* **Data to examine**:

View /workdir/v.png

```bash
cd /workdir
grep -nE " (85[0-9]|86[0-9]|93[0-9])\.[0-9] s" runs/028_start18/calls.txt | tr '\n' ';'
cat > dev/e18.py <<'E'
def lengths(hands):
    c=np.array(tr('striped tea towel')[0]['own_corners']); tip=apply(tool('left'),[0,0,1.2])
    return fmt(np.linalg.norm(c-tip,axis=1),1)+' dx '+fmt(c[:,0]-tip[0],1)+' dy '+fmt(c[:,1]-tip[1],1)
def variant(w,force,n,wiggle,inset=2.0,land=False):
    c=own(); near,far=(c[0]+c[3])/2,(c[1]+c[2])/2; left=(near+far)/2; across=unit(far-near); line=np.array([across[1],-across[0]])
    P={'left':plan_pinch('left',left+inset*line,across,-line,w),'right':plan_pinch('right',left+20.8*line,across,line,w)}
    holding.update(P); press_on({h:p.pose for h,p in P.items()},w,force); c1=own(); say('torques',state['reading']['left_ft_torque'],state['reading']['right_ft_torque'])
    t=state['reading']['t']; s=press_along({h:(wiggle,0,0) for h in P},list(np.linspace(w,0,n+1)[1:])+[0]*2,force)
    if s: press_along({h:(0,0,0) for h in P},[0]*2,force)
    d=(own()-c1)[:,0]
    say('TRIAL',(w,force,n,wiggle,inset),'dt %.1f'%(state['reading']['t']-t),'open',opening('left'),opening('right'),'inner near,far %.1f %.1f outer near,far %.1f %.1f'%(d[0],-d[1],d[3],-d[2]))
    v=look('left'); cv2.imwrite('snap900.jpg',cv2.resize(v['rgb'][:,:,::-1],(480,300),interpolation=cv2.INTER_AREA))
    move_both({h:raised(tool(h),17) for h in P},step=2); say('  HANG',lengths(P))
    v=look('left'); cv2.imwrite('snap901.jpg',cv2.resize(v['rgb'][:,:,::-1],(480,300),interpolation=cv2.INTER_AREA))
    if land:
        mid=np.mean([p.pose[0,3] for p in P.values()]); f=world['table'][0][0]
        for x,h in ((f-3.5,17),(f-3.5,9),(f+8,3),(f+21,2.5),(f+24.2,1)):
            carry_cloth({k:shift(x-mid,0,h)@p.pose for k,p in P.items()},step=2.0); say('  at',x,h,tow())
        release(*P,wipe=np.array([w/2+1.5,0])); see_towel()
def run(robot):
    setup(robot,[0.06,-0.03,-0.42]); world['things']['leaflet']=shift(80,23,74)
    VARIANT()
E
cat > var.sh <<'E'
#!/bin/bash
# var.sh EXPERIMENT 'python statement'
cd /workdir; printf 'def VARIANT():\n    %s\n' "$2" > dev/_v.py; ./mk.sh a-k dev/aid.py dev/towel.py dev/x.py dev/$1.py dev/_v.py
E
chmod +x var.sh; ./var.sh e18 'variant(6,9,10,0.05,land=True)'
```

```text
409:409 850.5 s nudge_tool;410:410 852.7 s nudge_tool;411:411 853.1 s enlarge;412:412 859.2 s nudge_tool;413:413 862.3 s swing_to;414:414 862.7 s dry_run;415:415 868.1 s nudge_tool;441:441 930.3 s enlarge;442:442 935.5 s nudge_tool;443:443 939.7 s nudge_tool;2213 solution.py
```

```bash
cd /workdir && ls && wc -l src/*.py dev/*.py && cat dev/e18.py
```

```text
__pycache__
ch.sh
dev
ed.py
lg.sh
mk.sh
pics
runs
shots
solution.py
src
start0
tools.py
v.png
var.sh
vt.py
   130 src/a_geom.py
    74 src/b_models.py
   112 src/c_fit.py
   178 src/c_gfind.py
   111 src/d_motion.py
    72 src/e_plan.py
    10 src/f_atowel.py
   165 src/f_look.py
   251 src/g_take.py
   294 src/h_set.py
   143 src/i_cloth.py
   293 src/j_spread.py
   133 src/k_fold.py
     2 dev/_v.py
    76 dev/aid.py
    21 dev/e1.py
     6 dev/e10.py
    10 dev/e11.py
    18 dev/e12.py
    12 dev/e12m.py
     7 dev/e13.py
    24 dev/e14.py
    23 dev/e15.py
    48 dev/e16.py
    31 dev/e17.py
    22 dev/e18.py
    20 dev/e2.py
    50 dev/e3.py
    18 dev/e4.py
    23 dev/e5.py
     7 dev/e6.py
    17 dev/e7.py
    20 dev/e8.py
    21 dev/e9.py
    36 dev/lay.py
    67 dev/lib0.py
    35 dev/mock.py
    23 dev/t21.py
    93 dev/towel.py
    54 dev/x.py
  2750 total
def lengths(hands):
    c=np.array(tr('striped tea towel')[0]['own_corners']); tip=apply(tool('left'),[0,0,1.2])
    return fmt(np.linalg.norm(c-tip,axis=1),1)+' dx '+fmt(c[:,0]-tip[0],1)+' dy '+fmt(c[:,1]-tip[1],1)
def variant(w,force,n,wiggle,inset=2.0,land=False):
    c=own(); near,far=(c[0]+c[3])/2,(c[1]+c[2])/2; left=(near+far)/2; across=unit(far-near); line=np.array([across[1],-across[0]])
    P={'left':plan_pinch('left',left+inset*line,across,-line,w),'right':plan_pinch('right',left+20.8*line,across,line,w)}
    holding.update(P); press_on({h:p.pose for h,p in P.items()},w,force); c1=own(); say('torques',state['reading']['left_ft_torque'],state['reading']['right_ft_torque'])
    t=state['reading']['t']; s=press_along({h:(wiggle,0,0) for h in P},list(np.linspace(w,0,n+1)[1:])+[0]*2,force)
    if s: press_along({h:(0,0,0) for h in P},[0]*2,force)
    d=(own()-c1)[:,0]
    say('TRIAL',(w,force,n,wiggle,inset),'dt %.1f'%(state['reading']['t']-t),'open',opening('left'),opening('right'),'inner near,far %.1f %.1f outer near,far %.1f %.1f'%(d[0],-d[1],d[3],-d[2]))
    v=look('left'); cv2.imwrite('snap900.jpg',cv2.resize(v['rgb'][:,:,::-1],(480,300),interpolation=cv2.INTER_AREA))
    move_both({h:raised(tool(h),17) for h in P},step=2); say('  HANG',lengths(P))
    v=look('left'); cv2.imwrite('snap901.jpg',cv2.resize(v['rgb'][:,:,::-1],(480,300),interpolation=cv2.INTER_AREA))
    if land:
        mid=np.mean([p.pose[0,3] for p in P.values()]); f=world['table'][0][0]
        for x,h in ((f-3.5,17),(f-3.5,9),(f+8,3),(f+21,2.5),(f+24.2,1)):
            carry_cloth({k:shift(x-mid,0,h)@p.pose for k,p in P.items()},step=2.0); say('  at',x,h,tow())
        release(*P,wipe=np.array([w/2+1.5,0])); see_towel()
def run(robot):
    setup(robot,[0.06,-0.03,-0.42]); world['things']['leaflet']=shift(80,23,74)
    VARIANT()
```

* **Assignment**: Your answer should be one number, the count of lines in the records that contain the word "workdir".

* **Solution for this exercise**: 4